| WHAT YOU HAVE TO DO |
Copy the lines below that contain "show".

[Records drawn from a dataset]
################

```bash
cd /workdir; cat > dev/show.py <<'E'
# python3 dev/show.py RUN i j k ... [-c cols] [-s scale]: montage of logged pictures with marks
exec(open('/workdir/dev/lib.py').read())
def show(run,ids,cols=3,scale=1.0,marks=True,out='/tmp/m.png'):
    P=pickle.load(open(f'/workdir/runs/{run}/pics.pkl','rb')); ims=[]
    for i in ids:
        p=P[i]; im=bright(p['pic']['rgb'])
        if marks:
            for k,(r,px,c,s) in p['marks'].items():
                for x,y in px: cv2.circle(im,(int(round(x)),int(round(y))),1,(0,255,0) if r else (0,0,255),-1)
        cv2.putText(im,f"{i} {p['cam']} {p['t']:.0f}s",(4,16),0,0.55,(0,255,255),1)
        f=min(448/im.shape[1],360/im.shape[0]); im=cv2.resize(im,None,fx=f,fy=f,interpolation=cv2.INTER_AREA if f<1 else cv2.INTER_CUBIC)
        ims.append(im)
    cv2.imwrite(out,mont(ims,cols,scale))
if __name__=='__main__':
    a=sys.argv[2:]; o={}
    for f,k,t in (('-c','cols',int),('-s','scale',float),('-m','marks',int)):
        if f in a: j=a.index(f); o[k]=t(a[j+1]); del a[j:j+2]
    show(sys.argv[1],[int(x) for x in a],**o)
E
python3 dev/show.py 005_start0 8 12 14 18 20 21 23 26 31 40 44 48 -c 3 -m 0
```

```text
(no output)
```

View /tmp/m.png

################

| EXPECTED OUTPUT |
cd /workdir; cat > dev/show.py <<'E'
# python3 dev/show.py RUN i j k ... [-c cols] [-s scale]: montage of logged pictures with marks
def show(run,ids,cols=3,scale=1.0,marks=True,out='/tmp/m.png'):
    show(sys.argv[1],[int(x) for x in a],**o)
python3 dev/show.py 005_start0 8 12 14 18 20 21 23 26 31 40 44 48 -c 3 -m 0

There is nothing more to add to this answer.